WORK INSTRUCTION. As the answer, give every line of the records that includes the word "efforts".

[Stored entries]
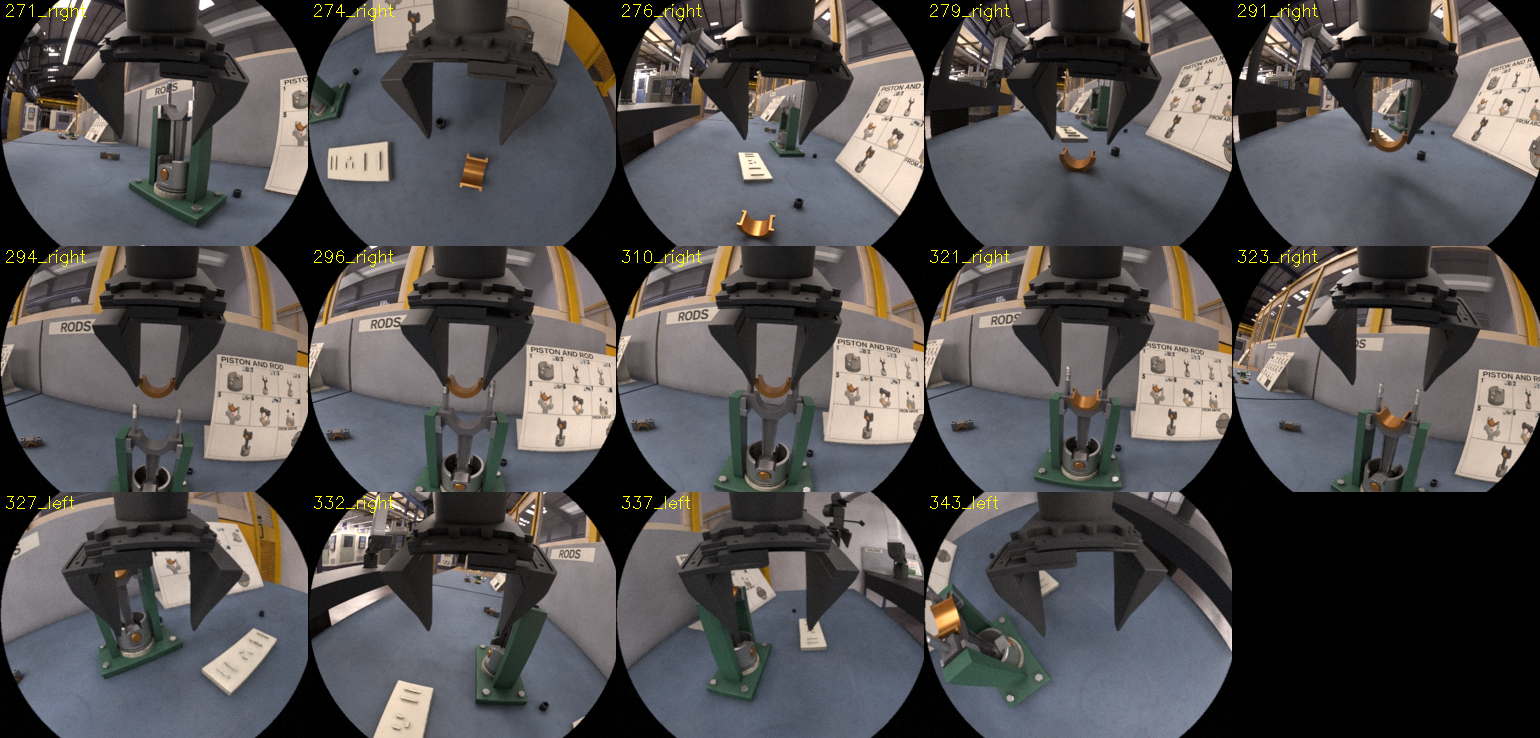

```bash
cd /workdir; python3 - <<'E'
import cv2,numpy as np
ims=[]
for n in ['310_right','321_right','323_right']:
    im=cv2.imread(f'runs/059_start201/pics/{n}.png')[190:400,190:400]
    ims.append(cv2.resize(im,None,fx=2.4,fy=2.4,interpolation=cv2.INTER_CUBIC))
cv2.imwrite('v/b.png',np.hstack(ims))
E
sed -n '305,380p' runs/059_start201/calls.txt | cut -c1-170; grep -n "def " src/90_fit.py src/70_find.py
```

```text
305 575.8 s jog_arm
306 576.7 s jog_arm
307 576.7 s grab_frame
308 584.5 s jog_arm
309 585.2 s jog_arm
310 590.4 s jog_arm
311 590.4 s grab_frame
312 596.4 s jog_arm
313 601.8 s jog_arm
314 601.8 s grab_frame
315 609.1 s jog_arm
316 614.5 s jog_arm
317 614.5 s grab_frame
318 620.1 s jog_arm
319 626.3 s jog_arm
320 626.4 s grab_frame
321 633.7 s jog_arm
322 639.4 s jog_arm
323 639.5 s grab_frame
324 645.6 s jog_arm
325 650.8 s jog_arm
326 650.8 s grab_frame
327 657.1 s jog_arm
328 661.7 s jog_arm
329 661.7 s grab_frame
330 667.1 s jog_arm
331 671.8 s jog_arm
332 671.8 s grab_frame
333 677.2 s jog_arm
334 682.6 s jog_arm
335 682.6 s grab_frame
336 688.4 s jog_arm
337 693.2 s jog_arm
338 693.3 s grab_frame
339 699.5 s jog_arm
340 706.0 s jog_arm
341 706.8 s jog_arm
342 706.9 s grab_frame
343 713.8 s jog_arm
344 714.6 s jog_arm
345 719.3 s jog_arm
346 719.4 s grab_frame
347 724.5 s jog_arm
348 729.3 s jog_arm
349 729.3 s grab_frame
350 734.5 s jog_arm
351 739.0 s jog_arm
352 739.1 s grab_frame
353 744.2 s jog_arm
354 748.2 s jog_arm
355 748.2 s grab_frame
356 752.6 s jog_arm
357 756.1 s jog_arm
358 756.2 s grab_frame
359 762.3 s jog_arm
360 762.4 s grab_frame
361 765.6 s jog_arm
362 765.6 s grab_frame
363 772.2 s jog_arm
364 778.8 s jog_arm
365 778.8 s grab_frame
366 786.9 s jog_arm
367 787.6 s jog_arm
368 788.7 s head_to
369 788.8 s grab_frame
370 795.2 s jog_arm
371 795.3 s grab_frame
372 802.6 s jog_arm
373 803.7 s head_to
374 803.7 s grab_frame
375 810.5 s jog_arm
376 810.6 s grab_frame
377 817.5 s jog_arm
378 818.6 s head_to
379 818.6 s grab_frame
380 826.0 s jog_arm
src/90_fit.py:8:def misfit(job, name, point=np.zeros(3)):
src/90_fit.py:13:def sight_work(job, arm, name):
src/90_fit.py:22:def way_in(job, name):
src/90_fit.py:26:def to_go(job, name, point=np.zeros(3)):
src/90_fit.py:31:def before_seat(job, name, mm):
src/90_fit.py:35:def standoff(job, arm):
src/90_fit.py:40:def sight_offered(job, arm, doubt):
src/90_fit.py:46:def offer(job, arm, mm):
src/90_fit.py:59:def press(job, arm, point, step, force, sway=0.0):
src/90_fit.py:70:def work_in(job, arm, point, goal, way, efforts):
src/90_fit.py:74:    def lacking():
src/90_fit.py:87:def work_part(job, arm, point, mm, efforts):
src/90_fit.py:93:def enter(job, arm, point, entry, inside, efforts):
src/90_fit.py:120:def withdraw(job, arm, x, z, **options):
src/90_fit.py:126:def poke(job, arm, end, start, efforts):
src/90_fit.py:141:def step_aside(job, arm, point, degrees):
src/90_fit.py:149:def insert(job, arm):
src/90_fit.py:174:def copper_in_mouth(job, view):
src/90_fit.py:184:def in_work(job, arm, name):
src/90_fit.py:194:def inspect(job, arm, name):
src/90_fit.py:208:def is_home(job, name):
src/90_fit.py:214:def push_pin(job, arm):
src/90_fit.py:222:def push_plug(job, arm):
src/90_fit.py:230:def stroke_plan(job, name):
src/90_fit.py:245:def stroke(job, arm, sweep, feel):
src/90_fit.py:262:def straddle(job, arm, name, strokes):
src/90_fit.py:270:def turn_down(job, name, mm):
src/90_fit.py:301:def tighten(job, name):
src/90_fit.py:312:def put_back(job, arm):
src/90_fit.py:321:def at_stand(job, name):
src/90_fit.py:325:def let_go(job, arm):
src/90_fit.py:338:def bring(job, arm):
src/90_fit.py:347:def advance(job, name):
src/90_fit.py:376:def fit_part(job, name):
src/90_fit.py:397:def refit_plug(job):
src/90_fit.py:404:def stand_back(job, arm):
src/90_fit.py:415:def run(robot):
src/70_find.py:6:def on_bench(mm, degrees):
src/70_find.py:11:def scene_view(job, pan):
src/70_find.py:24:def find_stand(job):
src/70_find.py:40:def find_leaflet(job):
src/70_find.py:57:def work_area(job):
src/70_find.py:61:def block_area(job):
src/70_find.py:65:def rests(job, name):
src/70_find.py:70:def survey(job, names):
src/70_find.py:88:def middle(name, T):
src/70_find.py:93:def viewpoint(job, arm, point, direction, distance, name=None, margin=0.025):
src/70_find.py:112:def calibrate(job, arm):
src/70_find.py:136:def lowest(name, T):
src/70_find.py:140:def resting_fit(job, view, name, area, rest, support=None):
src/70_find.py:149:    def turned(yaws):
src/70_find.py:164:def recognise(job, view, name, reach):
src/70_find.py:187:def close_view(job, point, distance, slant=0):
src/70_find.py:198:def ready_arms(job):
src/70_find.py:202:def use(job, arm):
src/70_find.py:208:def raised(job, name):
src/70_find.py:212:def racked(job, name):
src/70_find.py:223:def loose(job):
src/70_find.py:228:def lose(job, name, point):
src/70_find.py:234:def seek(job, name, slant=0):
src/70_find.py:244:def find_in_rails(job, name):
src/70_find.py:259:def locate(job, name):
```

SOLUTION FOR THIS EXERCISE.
src/90_fit.py:70:def work_in(job, arm, point, goal, way, efforts):
src/90_fit.py:87:def work_part(job, arm, point, mm, efforts):
src/90_fit.py:93:def enter(job, arm, point, entry, inside, efforts):
src/90_fit.py:126:def poke(job, arm, end, start, efforts):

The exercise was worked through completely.